8/11/2014

Village of the Damned




THE WHITE RIBBON
Michael Haneke, 2009

Children scare me sometimes, especially über precocious ones. Scheming and seething adults in the form of cute and supposedly innocent children. You know, those kids who look at you as if they can read your very thoughts while mentally indicting you for having those thoughts — whatever they may be. The alien kids in Village of the Damned, the children of the corn, and the young ones in The White Ribbon. Yeah. You better not mess with them.

The kids in The White Ribbon don't have supernatural powers or anything; what makes them creepy is their rigid upbringing and how some of them would grow up to be Adolf Hitler's followers.




GERMANY, some years before World War I — A quiet village is plagued by strange events. The village doctor (Rainer Bock) has an "accident" while on horseback. The farmer's wife dies after a sawmill "accident." The baron's son (Fion Mutert) is publicly humiliated. The baron's barn is burned down, intentionally it seemed. The midwife's son (Eddy Grahl) is publicly violated.

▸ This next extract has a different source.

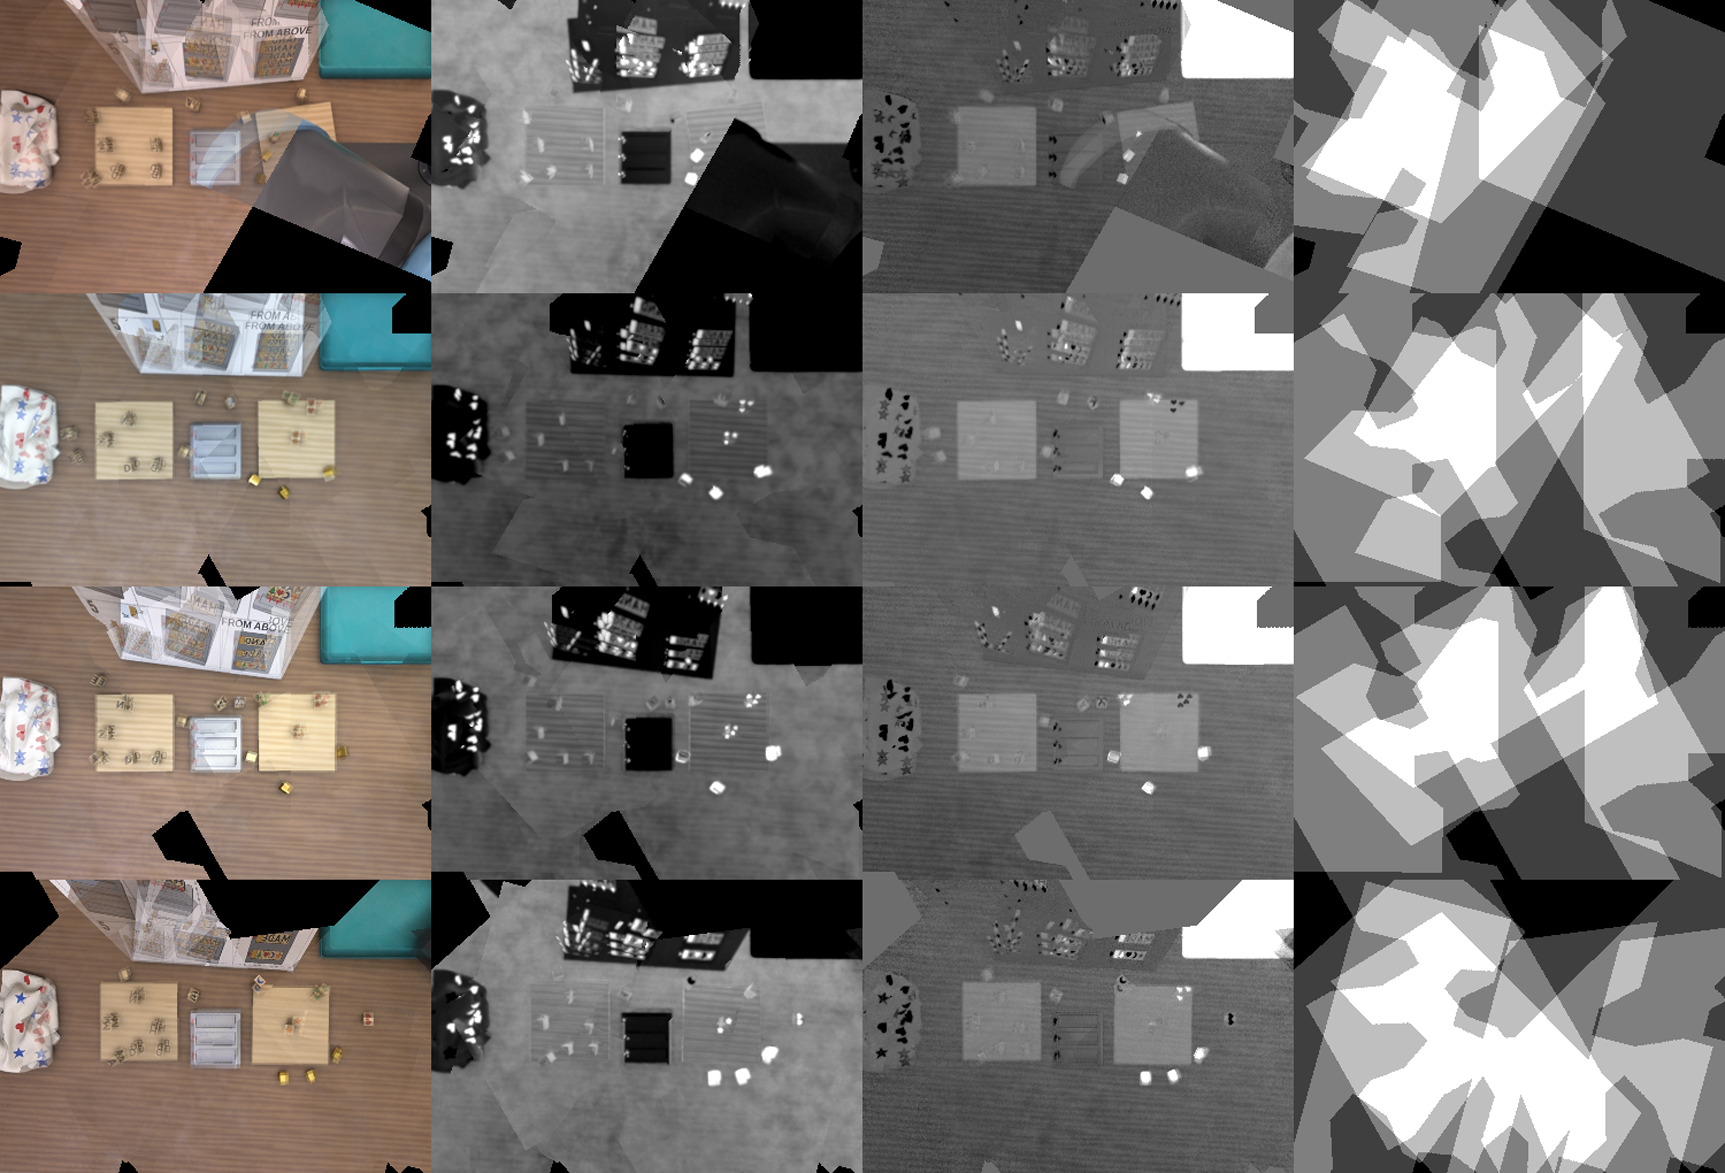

The strange events seem like elaborate and ritualistic punishments. Punishment for what? Haneke does here what he did in Caché; he uses the punishments as a MacGuffin to get to the core of the adult characters, to unmask them. As the film moves on, we suspect the children — "headed" by Klara, the pastor's daughter (Maria-Victoria Dragus) — to be the culprits.





"Who are doing those things?" That's probably the question we shouldn't ask while watching the film. I think the question we should be asking is this: "Do these people deserve what's happening to them?" That's exactly the question Haneke aims to answer during the subsequent scenes.

The farmer and his wife, the baron's son, the midwife's son, the barn, and even the cabbages — they don't deserve what's been done to them. Their only "sin" is that they are connected to the real culprits: the doctor who's been having an affair with the midwife (Susanne Lothar) while molesting his daughter (Roxane Duran) at the same time, the baron (Ulrich Tukur) who enslaves the poor, the baron's steward (Josef Bierbichler) who is implied to be a pedo, and the pastor (Burghart Klaussner) who observes the "teach and preach" rule but never walks the talk.

Haneke discusses classism (the baron), religion (the pastor), and depravity (the doctor and the baron's steward). As Haneke unveils the adults' dark side, we realize that the village — the children, the women, and the poor — is dominated by those damned characters. Haneke also tackles mortality in one scene.




The film has a Bergmanesque feel into it; not just the cinematography, but the narrative as well. It somehow reminds me of Ingmar Bergman's films, most especially the faith trilogy. Even the actor who plays the pastor looks like Gunnar Björnstrand, one of Bergman's superstars.

This is not my favorite Haneke film, but it's right there as one of his best. The White Ribbon is almost two hours long. The film is in black and white; probably to exude a feeling of being trapped and suffocated in a strict environment, something which the children and women in the film are experiencing. The White Ribbon wouldn't be as eerily compelling as it is if it was in color. The film is narrated by the school teacher (Christian Friedel) as an old man (voiced by Ernst Jacobi), a few years after World War II.

Was Haneke — who was born three years before Hitler's death — trying to justify Nazism? I don't think so. Nothing can vindicate evil. As per Haneke's interview with The Guardian, "It's not a coincidence that I chose this period of time in which to present the story. This is the Nazi generation, but I didn't want the film to be reduced to this example, to this specific model. I could do a film about modern-day Iran and ask the same question: how does fanaticism start?"

Furthermore, "It's about the origin of evil, the origin of radicalism and terrorism. But since it's a German film, this is the best example of this situation in German society. I don't want it to be understood solely as a film about German fascism."